Date/Time
Date(s) - 10/02/2023
3:00 pm - 4:00 pm
Location
Communicore, C1-15
Because of the vast workload and patient data flow within critical care units, artificial intelligence and machine learning algorithms can be valuable tools for updating clinicians in real-time on their patients’ acuity and predicted trajectory. Visual sensing technologies can monitor patients continuously and alert clinicians to visual cues that indicate pain or that suggest an increased risk for delirium. By using sensing technologies along with deep learning to integrate clinical and physiological data with real-time autonomous assessment of visual cues, AI models can provide clinicians with continuously updated risk assessment and phenotyping for patients. Deep learning–based phenotyping has been effective in studies at identifying critical care patients at increased risk of sepsis, organ failure, and in-hospital mortality. For AI in critical care to reach its full potential in the future, work must be done now to build an infrastructure that will enable implementation of tools with real-world value for clinicians.
Bio:
I grew up in a region of northern Bosnia known for a disease called Balkan endemic nephropathy, or BEN, which causes kidney failure. My career in nephrology really began from wanting to help people from my home town suffering from kidney ailments.
I am the senior associate dean of the Office of Research in the University of Florida College of Medicine. I am also the R. Glenn Davis Professor of Medicine, Surgery, Anesthesiology and Physiology & Functional Genomics, and director of the Intelligent Critical Care Center IC3 at UF. IC3 is a multidisciplinary center focused on developing and providing sustainable support and leadership for transformative medical AI research, education, and clinical applications to advance patients’ health in critical and acute care medicine. The center uses the extensive repository of clinical and research data from UF Health, one of Florida’s largest health care systems, to support unprecedented, world-leading artificial intelligence research and innovation for transforming the diagnosis, monitoring and treatment for critically and acutely ill patients.
My vision is to develop tools for intelligent human-centered health care that delivers optimized care tailored to a patient’s “personal clinical profile” using digital data. Through my work in national and international professional organizations in nephrology and critical care medicine, I advocated for women physicians and scientists, promoting their equality and recognition in health care leadership, research and education. With the help of patients and providers alike, I believe we can create medical AI that is trustworthy and ethical.

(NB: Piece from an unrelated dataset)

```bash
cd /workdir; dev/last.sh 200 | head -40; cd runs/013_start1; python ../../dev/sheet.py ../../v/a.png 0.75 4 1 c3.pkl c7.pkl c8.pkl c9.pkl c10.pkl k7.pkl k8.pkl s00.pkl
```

I earned my medical degree at the University of Sarajevo School of Medicine in Sarajevo, Bosnia and Herzegovina. Then, I completed my nephrology fellowship, internal medicine residency and critical care medicine fellowship at the University of Florida. Finally, I earned my Master of Science in clinical science at UF in 2011.
I have over 200 peer-reviewed articles with more than 10,000 citations. In addition to my research, I have received notable awards from the Society of Critical Care Medicine and funding from the National Institutes of Health since 2010.
In my free time, I like hanging out with my family, reading and having discussions with my book club and traveling, nationally and internationally.